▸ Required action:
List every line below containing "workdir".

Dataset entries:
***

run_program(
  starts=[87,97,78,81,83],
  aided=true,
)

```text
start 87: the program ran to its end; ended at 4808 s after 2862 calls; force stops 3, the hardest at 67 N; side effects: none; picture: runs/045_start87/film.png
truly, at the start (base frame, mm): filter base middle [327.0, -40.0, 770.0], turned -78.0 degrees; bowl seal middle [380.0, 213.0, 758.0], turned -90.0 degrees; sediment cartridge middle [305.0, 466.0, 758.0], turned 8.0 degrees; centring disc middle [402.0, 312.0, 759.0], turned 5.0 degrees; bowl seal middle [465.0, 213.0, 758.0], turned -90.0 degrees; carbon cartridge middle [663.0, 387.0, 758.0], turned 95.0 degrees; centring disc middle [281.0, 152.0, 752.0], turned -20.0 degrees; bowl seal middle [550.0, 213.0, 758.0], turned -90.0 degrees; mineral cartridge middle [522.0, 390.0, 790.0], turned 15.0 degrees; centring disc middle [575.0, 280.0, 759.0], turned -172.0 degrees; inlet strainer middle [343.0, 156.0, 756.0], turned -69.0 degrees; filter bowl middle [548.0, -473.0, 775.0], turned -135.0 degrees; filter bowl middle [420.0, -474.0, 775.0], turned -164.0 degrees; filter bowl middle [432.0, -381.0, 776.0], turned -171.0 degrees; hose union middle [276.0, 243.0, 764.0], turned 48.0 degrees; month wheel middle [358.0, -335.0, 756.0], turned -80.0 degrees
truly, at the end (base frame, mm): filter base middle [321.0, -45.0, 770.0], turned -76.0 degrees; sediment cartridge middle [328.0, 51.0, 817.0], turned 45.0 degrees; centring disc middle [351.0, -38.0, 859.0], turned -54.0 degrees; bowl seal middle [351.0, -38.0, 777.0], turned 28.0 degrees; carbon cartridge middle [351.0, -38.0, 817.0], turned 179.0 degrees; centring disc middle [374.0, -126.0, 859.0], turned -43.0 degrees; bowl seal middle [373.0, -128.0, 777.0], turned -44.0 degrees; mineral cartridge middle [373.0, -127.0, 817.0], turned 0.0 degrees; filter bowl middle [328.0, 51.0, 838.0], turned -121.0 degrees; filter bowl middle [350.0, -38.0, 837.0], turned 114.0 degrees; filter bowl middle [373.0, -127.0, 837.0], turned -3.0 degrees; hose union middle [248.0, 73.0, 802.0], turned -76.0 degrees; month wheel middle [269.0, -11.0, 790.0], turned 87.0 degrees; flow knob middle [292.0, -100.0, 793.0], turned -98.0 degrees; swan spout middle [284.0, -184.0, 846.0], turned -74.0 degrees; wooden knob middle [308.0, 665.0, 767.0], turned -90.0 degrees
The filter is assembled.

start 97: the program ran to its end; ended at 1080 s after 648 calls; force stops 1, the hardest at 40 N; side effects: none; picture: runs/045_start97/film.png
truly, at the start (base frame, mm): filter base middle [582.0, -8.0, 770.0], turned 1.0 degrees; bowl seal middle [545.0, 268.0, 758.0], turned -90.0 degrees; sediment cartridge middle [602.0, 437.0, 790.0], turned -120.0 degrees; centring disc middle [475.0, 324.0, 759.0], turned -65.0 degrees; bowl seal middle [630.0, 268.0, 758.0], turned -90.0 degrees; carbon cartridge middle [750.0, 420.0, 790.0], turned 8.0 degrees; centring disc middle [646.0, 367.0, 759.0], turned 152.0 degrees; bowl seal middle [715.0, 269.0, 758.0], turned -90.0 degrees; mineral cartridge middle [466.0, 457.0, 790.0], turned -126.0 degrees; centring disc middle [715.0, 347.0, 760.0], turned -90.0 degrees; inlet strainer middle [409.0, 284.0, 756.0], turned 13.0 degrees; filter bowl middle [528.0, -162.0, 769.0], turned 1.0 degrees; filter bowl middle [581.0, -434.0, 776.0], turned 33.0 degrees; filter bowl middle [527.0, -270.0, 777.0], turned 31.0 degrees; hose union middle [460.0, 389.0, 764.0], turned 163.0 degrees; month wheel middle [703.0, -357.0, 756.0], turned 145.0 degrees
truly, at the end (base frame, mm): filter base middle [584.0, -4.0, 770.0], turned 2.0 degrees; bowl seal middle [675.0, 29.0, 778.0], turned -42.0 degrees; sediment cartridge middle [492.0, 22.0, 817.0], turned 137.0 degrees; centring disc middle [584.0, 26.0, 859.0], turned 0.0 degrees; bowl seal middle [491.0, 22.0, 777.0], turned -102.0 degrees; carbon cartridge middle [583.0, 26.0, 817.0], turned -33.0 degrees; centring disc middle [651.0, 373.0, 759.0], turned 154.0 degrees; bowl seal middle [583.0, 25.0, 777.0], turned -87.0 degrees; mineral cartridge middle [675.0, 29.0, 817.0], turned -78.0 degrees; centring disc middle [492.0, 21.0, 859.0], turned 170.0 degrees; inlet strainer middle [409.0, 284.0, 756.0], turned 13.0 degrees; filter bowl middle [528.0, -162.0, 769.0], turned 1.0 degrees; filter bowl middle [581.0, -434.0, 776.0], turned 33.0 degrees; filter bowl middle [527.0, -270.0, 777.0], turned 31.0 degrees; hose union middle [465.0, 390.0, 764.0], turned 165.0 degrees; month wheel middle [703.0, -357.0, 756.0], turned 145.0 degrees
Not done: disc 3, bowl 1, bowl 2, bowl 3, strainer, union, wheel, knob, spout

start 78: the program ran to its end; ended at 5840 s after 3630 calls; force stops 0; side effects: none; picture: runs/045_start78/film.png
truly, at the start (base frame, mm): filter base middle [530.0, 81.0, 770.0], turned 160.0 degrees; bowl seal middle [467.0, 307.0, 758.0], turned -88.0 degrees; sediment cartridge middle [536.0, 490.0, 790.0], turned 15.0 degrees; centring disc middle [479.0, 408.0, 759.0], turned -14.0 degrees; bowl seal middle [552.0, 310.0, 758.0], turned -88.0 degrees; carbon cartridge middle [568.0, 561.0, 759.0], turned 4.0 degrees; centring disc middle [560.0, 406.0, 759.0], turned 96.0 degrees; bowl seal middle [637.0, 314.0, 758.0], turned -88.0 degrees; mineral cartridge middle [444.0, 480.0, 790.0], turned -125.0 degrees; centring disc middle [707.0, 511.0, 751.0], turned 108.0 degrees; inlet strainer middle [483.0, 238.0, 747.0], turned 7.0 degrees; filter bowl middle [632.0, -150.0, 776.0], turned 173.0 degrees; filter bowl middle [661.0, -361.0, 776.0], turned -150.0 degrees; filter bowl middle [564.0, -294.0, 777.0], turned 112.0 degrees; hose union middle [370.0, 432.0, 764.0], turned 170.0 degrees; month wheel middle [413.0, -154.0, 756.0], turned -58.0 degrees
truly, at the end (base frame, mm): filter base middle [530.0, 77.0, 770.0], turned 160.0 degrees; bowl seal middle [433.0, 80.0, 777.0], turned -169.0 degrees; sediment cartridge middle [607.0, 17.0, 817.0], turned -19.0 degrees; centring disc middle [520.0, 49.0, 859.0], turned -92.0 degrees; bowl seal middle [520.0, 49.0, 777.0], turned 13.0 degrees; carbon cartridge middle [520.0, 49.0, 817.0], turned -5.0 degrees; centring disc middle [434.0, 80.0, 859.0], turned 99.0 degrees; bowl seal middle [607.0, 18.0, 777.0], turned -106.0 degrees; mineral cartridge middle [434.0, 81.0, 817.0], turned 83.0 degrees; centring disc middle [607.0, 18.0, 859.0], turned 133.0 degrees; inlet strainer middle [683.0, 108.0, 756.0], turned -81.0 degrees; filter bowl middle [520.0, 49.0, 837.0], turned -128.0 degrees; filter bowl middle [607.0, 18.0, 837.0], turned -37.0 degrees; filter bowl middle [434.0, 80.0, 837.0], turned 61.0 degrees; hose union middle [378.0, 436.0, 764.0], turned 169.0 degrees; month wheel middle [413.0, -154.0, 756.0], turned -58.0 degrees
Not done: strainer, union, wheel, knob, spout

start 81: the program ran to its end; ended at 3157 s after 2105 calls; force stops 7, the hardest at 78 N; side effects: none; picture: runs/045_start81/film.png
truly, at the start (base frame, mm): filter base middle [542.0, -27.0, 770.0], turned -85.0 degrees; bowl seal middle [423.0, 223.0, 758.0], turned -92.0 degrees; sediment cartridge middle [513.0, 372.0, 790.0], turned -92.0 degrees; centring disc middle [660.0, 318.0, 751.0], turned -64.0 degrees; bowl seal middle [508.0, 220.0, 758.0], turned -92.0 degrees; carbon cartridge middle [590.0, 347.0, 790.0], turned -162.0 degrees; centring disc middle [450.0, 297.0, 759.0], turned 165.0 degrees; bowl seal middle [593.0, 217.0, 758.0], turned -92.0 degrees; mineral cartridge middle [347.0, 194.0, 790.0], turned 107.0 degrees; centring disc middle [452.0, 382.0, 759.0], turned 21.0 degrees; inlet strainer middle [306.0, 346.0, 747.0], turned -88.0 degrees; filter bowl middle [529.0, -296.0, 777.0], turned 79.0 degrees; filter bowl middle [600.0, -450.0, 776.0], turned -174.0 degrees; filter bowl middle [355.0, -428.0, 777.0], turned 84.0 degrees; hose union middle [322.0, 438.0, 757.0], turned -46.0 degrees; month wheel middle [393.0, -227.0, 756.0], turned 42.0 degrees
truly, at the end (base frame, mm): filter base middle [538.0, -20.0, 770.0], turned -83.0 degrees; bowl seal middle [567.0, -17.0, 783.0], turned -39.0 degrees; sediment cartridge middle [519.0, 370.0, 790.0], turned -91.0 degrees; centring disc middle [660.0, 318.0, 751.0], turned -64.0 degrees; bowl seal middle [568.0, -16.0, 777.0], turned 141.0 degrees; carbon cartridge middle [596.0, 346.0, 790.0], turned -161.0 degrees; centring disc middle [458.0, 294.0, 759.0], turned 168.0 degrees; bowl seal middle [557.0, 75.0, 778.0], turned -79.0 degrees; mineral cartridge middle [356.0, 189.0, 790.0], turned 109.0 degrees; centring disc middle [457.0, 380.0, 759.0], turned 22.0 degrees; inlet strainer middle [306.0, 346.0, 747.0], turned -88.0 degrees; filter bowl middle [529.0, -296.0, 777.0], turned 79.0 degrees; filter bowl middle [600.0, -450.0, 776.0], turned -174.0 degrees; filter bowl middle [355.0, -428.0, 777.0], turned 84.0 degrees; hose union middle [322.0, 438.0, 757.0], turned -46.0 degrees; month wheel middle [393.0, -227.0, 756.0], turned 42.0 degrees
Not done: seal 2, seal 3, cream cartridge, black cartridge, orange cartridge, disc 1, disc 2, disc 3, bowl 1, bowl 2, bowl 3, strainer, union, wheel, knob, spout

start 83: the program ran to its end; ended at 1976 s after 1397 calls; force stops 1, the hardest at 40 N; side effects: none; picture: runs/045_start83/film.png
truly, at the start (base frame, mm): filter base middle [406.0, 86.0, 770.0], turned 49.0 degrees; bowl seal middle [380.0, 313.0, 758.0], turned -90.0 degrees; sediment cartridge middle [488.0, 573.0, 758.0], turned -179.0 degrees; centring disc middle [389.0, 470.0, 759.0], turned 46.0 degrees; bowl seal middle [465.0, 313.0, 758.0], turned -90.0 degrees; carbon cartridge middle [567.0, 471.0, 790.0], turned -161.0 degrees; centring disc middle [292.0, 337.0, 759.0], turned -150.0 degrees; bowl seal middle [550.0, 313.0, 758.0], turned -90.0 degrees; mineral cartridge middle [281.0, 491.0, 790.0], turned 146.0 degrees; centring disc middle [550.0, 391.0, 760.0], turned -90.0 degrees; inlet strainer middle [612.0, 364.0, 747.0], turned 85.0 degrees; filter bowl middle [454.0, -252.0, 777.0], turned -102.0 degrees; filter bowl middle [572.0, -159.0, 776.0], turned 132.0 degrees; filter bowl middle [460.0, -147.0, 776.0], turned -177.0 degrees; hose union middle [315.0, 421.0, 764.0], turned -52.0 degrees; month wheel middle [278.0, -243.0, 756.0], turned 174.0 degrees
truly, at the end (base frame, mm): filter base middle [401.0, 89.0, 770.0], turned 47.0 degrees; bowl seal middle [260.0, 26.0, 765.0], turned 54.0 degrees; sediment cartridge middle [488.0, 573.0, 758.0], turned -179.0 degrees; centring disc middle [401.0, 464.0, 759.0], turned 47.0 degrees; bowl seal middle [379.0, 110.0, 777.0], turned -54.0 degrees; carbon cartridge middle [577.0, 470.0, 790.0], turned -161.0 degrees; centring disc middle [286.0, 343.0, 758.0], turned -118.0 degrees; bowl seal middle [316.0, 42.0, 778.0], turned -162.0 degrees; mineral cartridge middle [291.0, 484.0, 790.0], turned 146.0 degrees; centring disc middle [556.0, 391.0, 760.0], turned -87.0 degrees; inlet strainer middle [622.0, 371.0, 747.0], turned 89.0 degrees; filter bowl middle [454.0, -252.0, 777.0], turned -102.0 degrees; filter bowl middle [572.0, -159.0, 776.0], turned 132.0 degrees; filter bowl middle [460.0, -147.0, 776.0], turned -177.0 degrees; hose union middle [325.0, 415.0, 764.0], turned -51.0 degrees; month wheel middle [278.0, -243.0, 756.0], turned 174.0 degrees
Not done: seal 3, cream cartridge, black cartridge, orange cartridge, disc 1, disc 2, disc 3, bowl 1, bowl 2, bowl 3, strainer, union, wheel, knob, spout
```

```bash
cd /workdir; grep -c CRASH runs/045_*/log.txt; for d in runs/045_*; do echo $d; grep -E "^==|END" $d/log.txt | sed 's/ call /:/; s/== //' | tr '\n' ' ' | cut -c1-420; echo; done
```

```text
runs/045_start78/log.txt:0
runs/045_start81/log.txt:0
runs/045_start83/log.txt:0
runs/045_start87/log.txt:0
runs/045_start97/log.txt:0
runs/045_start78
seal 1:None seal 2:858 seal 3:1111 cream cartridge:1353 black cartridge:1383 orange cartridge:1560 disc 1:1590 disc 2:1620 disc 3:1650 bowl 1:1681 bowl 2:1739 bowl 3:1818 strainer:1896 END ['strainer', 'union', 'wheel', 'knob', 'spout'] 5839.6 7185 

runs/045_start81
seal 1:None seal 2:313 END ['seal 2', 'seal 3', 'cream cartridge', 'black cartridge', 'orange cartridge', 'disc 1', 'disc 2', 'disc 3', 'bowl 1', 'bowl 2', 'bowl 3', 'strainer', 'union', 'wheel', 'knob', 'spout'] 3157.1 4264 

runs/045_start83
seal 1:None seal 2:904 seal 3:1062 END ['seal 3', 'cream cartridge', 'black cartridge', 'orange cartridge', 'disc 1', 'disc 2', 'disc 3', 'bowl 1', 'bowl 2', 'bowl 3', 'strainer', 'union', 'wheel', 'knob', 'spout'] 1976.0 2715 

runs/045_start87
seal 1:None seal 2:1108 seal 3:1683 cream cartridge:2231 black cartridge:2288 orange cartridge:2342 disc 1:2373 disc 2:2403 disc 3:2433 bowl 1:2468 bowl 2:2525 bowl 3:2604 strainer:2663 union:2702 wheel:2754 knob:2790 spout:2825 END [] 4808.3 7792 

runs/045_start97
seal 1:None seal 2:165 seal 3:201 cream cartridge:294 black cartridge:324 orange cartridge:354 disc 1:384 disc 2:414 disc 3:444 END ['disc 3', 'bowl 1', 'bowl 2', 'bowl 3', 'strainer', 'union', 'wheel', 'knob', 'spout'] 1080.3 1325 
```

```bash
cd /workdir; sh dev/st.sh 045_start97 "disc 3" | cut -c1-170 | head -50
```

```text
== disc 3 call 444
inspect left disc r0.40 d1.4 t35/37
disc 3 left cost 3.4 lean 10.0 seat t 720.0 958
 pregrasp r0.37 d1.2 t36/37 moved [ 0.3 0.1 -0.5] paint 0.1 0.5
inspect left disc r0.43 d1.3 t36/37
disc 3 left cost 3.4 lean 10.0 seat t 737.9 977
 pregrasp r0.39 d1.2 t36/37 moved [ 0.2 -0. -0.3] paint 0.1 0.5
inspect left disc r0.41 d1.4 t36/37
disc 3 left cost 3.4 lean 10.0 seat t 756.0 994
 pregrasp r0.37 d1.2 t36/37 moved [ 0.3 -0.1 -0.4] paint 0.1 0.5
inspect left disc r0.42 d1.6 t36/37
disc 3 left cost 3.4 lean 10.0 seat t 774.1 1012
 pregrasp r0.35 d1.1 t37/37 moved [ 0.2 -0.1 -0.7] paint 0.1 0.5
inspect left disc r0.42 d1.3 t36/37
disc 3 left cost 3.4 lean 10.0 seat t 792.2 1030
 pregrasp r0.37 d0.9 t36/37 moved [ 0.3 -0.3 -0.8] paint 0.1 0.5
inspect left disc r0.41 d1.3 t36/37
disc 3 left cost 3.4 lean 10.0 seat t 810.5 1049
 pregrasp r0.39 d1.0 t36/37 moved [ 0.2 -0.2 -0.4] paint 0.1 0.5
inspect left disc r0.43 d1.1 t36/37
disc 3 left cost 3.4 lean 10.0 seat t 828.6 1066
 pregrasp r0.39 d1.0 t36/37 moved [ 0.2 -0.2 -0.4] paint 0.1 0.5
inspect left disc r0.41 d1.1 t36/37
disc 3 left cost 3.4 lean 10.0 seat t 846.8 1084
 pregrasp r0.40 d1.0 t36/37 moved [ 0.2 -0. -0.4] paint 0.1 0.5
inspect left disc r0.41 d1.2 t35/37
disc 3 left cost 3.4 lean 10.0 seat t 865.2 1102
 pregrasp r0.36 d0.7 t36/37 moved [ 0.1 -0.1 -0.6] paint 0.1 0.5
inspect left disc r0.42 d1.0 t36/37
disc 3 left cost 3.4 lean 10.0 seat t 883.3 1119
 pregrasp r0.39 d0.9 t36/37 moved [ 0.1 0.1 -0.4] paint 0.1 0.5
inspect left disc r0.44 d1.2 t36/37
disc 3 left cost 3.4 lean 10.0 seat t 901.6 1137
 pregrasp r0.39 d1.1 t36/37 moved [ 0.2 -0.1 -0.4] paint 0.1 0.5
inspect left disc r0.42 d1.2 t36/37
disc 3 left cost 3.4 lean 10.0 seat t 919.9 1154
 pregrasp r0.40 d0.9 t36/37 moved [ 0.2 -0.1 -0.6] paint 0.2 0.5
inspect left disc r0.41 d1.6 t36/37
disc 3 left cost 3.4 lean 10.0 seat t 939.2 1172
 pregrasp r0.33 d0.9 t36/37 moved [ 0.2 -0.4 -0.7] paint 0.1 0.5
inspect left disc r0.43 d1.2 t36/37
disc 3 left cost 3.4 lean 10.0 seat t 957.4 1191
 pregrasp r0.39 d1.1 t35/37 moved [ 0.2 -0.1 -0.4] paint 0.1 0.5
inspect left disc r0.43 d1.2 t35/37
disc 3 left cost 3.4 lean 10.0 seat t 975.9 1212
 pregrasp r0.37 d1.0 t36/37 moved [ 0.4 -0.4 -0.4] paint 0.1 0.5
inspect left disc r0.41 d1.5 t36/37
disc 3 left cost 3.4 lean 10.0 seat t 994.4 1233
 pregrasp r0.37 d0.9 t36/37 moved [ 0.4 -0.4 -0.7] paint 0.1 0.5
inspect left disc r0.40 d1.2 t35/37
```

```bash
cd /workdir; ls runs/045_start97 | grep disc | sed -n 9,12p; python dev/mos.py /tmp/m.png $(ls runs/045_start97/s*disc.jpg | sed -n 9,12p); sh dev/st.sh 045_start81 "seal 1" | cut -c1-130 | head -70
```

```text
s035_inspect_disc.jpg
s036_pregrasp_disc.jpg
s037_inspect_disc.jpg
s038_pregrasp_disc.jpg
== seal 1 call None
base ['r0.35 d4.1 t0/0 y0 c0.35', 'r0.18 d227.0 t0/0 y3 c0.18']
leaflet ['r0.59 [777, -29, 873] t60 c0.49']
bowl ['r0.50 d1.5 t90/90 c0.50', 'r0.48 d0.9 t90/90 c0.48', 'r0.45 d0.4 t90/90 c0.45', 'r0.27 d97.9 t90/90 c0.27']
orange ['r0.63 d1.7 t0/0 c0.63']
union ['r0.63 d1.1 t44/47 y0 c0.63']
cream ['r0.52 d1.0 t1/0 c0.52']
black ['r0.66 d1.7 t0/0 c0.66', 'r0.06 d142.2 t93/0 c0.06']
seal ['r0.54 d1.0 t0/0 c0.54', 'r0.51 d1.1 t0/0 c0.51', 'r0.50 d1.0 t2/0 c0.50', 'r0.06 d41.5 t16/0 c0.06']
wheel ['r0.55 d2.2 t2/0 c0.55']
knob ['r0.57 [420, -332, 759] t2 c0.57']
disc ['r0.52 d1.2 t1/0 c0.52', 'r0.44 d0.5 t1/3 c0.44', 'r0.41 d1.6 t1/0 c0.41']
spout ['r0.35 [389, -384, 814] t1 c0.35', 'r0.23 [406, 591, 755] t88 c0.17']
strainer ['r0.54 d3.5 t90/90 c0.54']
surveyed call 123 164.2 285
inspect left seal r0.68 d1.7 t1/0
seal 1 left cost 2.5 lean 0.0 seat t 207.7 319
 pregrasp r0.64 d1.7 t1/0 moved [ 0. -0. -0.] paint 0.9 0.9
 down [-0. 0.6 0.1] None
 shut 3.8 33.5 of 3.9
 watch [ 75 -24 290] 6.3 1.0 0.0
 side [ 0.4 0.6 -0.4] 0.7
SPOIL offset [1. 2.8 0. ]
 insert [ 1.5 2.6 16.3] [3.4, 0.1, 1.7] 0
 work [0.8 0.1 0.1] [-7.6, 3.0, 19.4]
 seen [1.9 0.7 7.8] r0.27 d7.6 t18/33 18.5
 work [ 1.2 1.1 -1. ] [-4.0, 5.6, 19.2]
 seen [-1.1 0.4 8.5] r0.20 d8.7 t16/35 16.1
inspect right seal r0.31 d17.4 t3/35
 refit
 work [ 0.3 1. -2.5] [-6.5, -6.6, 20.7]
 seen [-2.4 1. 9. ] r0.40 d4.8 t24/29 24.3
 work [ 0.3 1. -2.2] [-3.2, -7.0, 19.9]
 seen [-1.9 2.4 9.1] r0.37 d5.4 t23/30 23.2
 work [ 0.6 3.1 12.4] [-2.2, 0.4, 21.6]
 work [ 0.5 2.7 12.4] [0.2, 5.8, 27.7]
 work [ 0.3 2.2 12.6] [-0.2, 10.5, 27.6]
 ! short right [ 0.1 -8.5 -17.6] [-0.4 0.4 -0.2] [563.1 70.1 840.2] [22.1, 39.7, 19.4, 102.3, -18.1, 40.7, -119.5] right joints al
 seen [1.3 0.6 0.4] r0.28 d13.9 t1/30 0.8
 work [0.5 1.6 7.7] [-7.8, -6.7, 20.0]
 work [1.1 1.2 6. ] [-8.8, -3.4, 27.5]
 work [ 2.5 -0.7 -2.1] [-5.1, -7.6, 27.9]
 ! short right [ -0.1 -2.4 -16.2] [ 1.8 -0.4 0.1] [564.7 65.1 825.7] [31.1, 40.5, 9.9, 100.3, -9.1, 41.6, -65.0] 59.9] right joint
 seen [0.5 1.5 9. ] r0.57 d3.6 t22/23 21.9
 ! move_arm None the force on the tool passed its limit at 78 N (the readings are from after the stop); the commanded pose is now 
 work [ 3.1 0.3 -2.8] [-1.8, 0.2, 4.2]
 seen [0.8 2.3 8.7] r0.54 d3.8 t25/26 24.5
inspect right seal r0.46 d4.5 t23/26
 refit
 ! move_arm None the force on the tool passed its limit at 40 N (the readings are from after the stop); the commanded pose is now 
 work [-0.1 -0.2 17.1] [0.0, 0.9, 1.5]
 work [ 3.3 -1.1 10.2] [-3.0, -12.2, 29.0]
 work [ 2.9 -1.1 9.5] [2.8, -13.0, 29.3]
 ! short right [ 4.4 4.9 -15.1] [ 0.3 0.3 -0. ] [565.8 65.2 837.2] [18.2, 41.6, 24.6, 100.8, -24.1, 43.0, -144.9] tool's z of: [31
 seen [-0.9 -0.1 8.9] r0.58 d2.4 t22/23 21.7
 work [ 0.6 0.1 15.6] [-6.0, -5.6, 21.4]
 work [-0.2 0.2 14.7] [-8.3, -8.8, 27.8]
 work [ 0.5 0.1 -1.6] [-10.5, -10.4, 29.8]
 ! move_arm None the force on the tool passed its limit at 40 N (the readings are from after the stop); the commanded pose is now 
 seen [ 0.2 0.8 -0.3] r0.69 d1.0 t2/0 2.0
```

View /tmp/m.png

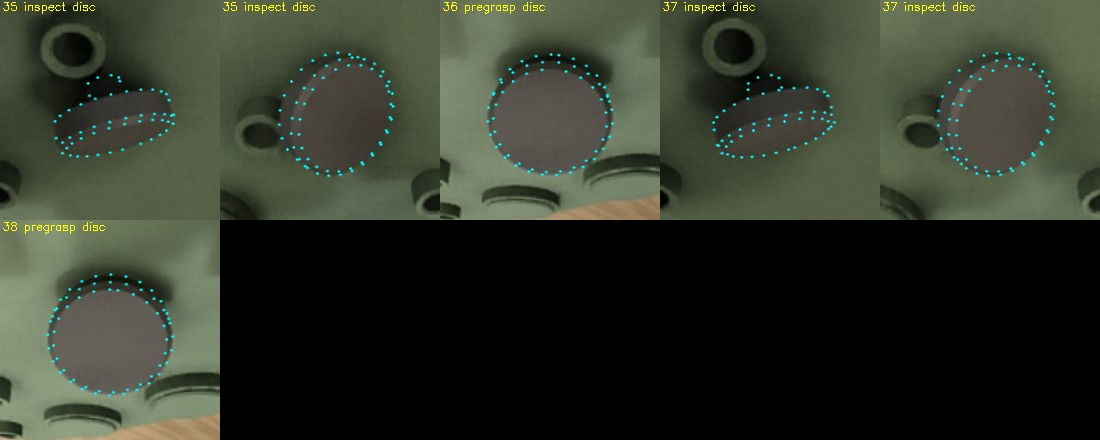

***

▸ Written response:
cd /workdir; grep -c CRASH runs/045_*/log.txt; for d in runs/045_*; do echo $d; grep -E "^==|END" $d/log.txt | sed 's/ call /:/; s/== //' | tr '\n' ' ' | cut -c1-420; echo; done
cd /workdir; sh dev/st.sh 045_start97 "disc 3" | cut -c1-170 | head -50
cd /workdir; ls runs/045_start97 | grep disc | sed -n 9,12p; python dev/mos.py /tmp/m.png $(ls runs/045_start97/s*disc.jpg | sed -n 9,12p); sh dev/st.sh 045_start81 "seal 1" | cut -c1-130 | head -70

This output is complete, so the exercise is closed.